ANALYSE. In der SPÖ-Anhängerschaft gibt es noch immer eine starke Präferenz für Rot-Türkis. Ihr wird die Vorsitzende am ehesten gerecht.
Das Ergebnis der Mitgliederbefragung über den Parteivorsitz wird erst am 22. Mai vorliegen. So soll unter anderem sichergestellt werden, dass alle bis zum 10. Mai zur Post gebrachten „Briefwählerstimmen“ erfasst werden. Bis dahin darf die Kandidatin (Pamela Rendi-Wagner), dürfen die Kandidaten (Hans Peter Doskozil und Andreas Babler) hoffen.
Ein deutlicher Unterschied zwischen den Dreien ist ihre Haltung zur „Koalitionsfrage“. Und zwar auch über eine (eher un-)mögliche Zusammenarbeit mit der FPÖ hinaus: Babler würde nicht einmal mit der ÖVP koalieren wollen; wie Doskozil, für den das eine Opposition ist, würde er eine Ampel mit Neos und Grünen bevorzugen. Rendi-Wagner dagegen stellt die Varianten Rot-Türkis und Rot-Pink-Grün als gleichwertig dar.

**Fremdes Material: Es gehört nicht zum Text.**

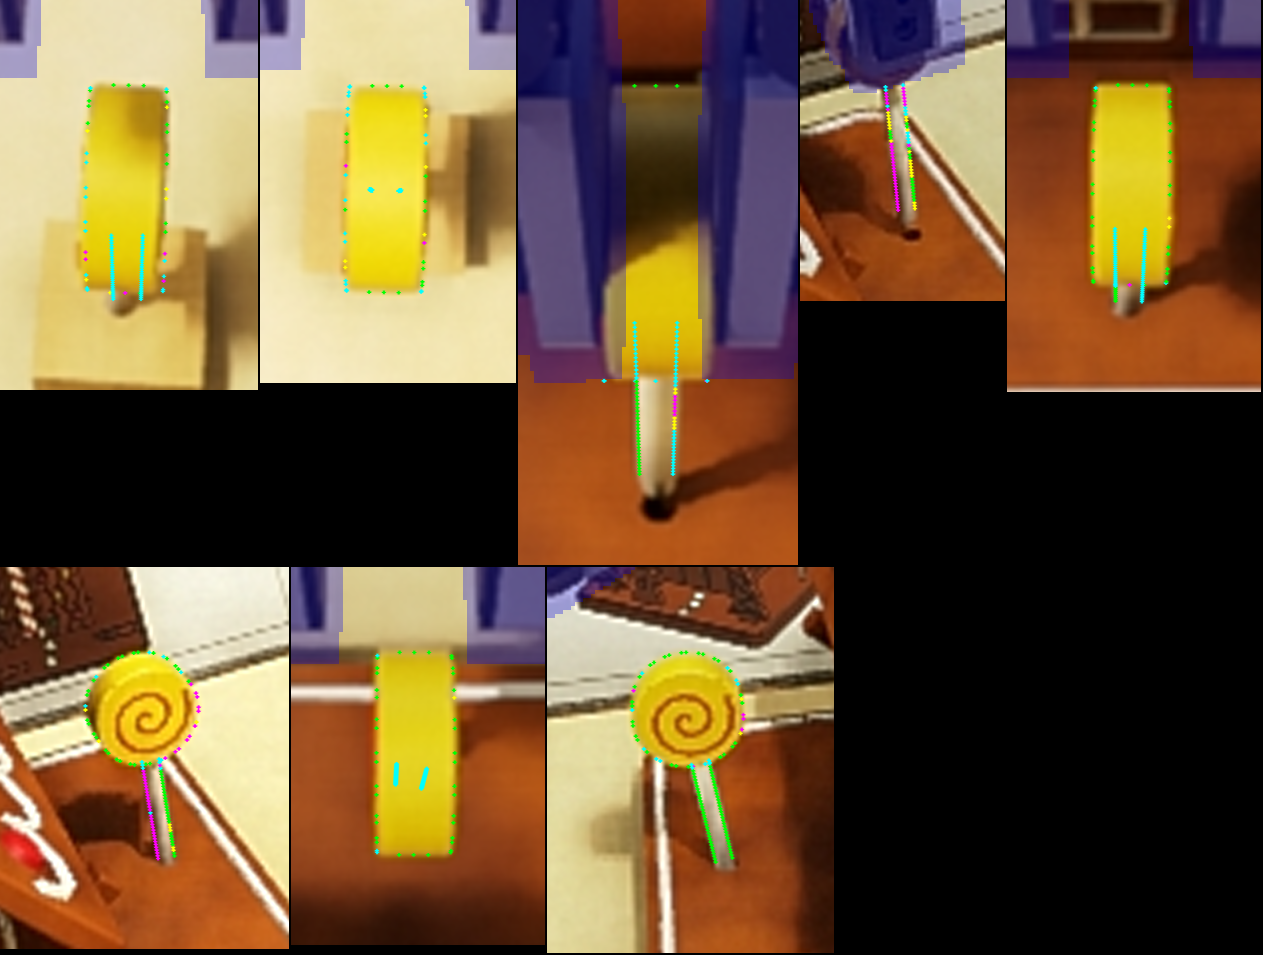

Damit pflegt sie ihr Image als gemäßigte Politikerin, die bisweilen dafür kritisiert wird, nicht leidenschaftlich für etwas Bestimmtes zu stehen; aus linker Sicht zum Beispiel für eine Absage an die ÖVP, die nach Jahrzehnten an der Macht in die Opposition verabschiedet gehöre, wie Babler zur Begeisterung nicht weniger Genossen betont. Rendi-Wagner riskiert diesbezüglich nichts und könnte damit sogar einer Mehrheit der SPÖ-Anhängerschaft entsprechen.
Dass sich eine Koalition gegen ÖVP und FPÖ ausgehen könnte bei einer Wahl in absehbarer Zeit, ist sehr fraglich. Wahrscheinlicher ist, dass für die SPÖ Rot-Türkis (oder Türkis-Rot) der einzige Weg zurück in die Regierung bleibt – sofern die ÖVP dazu bereit ist.
Wie SPÖ-Mitglieder das Ganze sehen, lässt sich nicht sagen. Dazu liegen keine Daten vor. Sehr wohl aber in Bezug auf die Wählerschaft. Hier hat es zuletzt bei den Landtagswahlen eine starke Tendenz hin zu Rot-Schwarz bzw. Schwarz-Rot gegeben. Was aufgrund jeweiliger, besonderer Umstände, natürlich relativ ist. In Niederösterreich war das für Sozialdemokratien praktisch alternativlos, hielt die ÖVP bis zum Urnengang doch einen Stimmenanteil fast 50 Prozent.
Aufschlussreicher erscheinen trotz der Zeit, die seither vergangen ist, Befragungen, die das Sozialforschungsinstitut SORA bei Nationalratswahlen durchgeführt hat. 2017, nachdem die SPÖ von Sebastian Kurz (ÖVP) aus der Regierung geworfen und mit zum Teil schweren Vorwürfen konfrontiert worden war (Stillstand, Silberstein-Methoden etc.) tendierten ihre Wähler noch immer sehr stark zu einer „Großen Koalition“.
Und selbst 2019, als Kurz weiter klar auf Distanz zur SPÖ war, sprach sich ein Drittel ihrer Wähler dafür aus, dass neben ihr auch die ÖVP der nächsten Regierung angehören sollte. Nur die Grünen hätten sie mit rund 60 Prozent noch lieber dort gesehen.
Ganz offensichtlich tickt die sozialdemokratische Seele nach wie vor ein Stück „großkoalitionär“, vielleicht auch im Sinne der Sozialpartnerschaft, die prägend für die Zweite Republik war. Umgekehrt ist das freilich kaum der Fall: 2019 sprachen sich nur 16 Prozent der Wähler einer nach rechts gerückten ÖVP dafür aus, dass neben dieser auch die SPÖ in der Regierung vertreten sein sollte. Damit wäre sie nicht zweite und nicht dritte, sondern letzte Wahl gewesen für sie – nach Neos (43), Freiheitlichen (34) und Grünen (20 Prozent). Was wohl auch etwas zur Misere der Sozialdemokratie aussagt. In der ÖVP, mit der sie am ehesten koalieren könnte, mögen das nur wenige mit ihr tun.